ユタの世界には教団や組合といった組織はありません。

 

よって免許や任命状等が無く、現状誰でも「自分はユタ」と名乗ることが可能になっています。

 

これが原因で金銭を詐取されるという被害が出ており、私にも何度も相談が来ました。

 

ユタの世界には、親神ー子神という師弟関係からなる一門はありますが、親神が亡くなると一門は解散し、子神はそれぞれの道を歩みます。「山下欣一『奄美のシャーマニズム』」

 

この理由は、「自分を指導できるのは自分の神と親神だけである」という自負から、他のユタと徒党を組むことはしないためだと思います。(もちろん単に面倒くさいからという理由も考えられますが)

 

ここにユタの世界が抱える問題が含まれていると思います。

組織がないことで「本物のユタ」が一般の方はわからないことが通常です。
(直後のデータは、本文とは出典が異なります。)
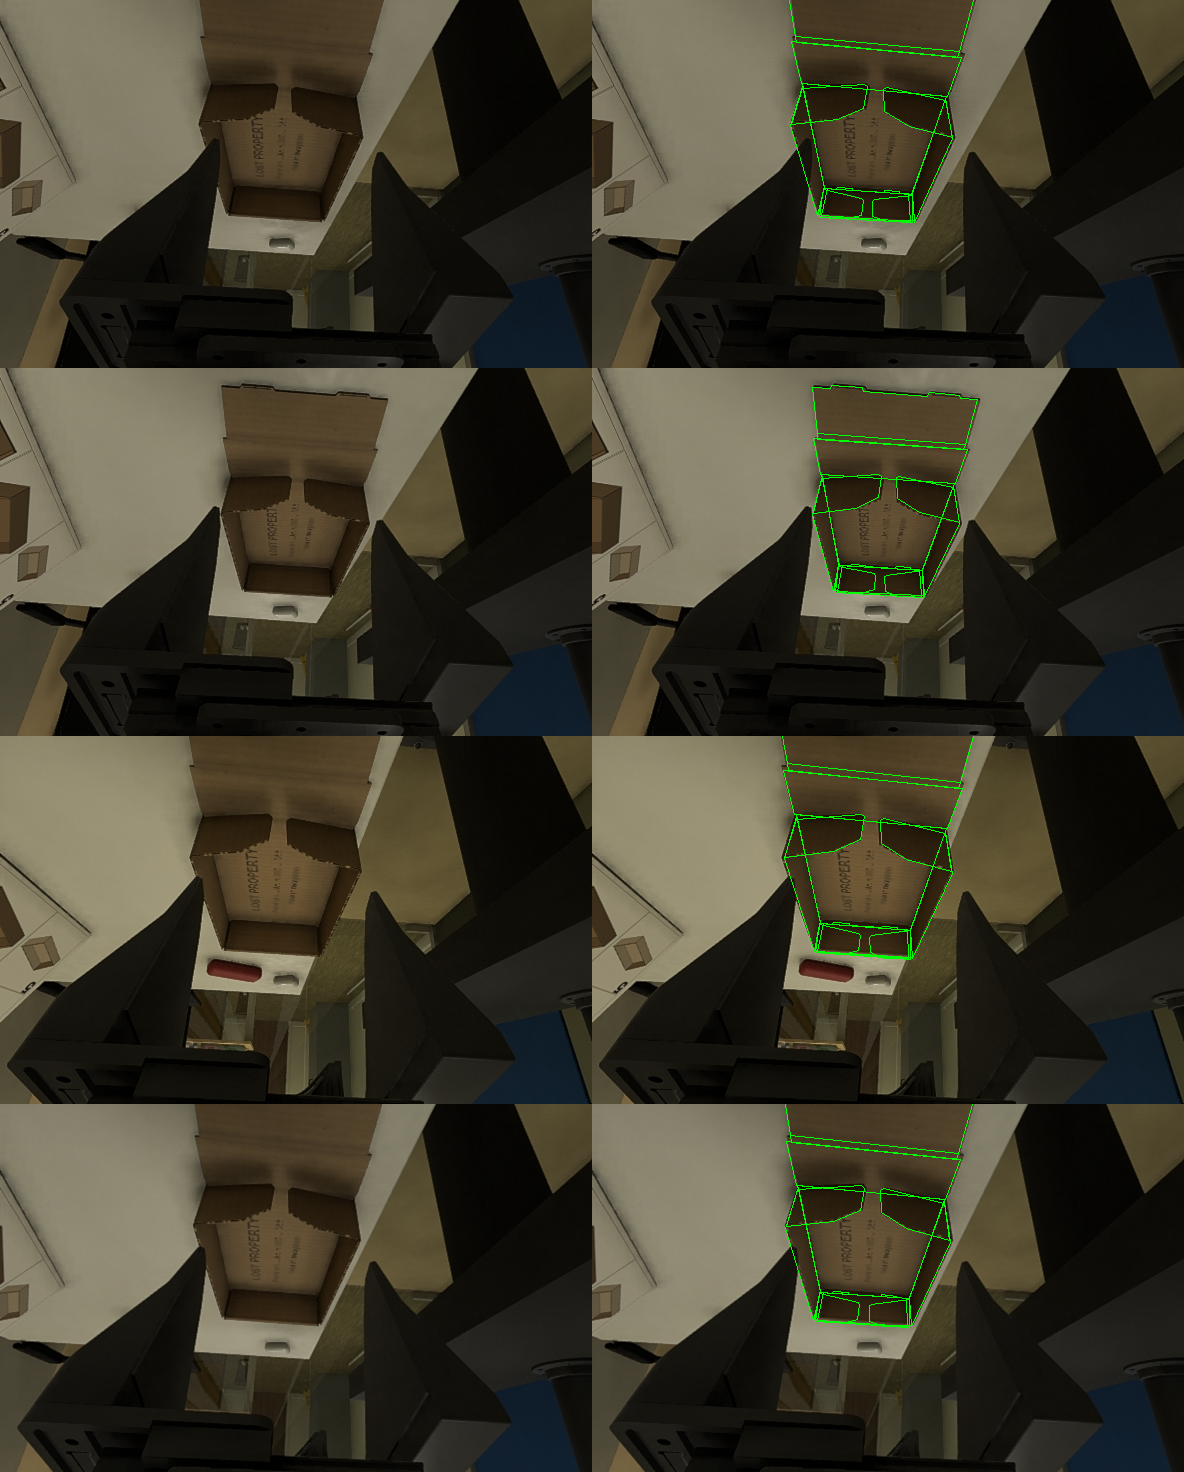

姿形は簡単に真似できますし、知識は本なりwikipediaから学べます。

 

こうしてユタマンチャー(ユタまがいの者、偽ユタ)やユタ崩れ(戒めを破り神様に見放されたユタ)に騙され、多額の金銭を詐取されてしまうのです。

 

今後被害者を生まないための何かしらの手立てを考えているのですが、まずは他のユタと緩い連帯をすることから始めています。

 

組織はなくとも情報を共有し、相談者を本物のユタへと繋ぐためです。

 

私どもは専門能力がそれぞれあります。全ての判示ができるわけではありません。

 

そこで自分には対応できない相談を他のユタに繋いでゆけば、相談者は「相談したが自分の悩みとは合わなかった」という事態は避けられます。

 

これを継続すればユタの世界に対する誤解が解け、神の世界が守られ、琉球のシャーマニズムは存続し、より多くの人を助けることができると思うのです。